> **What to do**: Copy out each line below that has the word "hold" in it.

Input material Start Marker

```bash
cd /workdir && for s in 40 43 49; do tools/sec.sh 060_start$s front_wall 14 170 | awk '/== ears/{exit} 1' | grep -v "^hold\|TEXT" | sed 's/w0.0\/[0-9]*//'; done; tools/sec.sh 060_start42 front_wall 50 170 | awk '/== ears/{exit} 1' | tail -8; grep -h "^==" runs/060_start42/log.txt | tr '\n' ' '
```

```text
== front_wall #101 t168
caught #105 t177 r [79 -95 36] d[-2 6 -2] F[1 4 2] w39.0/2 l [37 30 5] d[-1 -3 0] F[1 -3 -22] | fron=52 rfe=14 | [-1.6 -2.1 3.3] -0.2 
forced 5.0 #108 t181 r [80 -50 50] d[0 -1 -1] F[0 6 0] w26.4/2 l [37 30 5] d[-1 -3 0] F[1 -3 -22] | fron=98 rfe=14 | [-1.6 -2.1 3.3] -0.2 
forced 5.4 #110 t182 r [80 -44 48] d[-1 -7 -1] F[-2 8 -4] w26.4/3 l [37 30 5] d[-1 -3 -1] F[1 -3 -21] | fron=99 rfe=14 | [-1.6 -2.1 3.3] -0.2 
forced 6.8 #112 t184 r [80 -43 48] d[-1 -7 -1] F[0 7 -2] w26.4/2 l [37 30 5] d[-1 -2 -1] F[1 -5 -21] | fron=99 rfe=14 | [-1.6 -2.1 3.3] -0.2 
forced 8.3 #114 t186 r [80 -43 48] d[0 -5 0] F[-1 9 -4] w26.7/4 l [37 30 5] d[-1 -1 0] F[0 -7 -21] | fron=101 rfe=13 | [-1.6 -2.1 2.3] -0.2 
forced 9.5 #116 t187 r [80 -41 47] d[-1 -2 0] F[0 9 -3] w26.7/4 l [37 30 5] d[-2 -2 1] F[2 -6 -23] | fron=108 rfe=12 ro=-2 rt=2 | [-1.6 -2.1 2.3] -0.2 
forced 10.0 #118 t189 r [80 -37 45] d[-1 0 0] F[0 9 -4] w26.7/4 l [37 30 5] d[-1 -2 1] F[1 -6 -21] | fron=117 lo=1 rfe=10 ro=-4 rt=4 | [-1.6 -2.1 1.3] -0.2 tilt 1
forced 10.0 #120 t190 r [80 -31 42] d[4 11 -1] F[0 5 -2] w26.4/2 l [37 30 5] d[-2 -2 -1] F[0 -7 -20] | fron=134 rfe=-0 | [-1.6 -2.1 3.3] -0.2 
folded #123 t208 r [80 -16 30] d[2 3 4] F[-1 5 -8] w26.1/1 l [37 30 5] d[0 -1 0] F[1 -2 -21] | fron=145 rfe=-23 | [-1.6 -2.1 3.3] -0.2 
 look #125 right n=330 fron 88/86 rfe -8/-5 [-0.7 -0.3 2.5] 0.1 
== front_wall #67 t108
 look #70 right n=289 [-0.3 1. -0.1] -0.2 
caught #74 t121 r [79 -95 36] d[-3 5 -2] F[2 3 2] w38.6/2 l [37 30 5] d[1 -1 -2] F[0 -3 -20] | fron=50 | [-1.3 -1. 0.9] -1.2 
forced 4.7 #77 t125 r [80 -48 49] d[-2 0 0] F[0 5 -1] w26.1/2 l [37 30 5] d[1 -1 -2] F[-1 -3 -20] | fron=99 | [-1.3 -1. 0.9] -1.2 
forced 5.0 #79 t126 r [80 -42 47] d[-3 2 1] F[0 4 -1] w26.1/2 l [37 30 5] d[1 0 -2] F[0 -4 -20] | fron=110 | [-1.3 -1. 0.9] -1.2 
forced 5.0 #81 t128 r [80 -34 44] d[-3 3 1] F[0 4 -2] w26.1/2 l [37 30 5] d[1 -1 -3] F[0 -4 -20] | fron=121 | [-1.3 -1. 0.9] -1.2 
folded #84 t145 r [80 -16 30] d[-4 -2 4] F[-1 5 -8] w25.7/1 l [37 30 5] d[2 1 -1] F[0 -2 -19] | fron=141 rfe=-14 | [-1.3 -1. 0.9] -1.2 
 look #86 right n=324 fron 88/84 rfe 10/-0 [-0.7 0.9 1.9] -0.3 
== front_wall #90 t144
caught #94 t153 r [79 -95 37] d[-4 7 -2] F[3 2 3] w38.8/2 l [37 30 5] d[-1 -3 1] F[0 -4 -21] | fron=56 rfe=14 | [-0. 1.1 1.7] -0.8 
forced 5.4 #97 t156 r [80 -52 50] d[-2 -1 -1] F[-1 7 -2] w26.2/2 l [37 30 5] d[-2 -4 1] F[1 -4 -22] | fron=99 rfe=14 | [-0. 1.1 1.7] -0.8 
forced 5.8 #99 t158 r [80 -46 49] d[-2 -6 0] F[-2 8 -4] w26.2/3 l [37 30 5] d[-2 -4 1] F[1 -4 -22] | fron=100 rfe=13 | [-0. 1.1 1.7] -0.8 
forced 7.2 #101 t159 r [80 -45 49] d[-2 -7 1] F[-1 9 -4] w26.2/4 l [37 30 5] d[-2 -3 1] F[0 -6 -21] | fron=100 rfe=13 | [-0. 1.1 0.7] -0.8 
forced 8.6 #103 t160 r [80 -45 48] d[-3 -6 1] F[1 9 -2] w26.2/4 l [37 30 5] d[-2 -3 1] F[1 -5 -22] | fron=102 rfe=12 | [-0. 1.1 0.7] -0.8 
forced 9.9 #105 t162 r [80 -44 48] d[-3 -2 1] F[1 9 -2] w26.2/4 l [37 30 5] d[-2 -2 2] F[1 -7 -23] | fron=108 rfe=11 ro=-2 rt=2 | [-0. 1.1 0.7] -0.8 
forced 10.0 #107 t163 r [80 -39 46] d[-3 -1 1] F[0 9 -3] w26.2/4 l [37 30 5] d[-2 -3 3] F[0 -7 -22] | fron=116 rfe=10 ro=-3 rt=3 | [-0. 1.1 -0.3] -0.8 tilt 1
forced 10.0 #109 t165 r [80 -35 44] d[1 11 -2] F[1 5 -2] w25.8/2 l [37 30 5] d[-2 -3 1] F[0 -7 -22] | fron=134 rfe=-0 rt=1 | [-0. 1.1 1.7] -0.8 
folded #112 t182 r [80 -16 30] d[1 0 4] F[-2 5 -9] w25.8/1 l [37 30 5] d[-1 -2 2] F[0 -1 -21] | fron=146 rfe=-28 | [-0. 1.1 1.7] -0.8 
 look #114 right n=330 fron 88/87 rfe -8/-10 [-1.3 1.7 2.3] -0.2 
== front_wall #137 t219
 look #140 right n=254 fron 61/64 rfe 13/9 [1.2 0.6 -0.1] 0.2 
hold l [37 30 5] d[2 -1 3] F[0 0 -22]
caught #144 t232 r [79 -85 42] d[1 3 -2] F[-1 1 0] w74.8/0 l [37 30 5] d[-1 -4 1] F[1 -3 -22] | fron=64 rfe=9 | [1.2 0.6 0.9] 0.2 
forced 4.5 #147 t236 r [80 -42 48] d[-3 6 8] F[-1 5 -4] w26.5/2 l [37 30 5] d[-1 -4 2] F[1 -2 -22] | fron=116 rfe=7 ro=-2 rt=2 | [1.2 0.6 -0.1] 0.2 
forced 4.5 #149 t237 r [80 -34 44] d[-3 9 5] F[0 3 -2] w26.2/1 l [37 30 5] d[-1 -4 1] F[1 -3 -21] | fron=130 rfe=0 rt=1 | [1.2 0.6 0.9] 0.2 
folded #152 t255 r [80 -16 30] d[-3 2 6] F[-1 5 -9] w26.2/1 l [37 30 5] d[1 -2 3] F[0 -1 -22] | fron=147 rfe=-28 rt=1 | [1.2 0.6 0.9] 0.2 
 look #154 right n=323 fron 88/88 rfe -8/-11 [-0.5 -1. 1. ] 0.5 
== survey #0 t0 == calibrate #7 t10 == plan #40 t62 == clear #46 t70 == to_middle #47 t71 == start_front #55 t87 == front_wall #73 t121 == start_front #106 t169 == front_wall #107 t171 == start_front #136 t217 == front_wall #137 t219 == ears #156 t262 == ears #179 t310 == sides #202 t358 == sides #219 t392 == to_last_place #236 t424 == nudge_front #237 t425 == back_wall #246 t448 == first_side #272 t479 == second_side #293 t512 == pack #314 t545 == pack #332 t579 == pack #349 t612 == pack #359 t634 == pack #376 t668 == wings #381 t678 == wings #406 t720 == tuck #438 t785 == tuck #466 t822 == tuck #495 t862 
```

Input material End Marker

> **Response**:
cd /workdir && for s in 40 43 49; do tools/sec.sh 060_start$s front_wall 14 170 | awk '/== ears/{exit} 1' | grep -v "^hold\|TEXT" | sed 's/w0.0\/[0-9]*//'; done; tools/sec.sh 060_start42 front_wall 50 170 | awk '/== ears/{exit} 1' | tail -8; grep -h "^==" runs/060_start42/log.txt | tr '\n' ' '
hold l [37 30 5] d[2 -1 3] F[0 0 -22]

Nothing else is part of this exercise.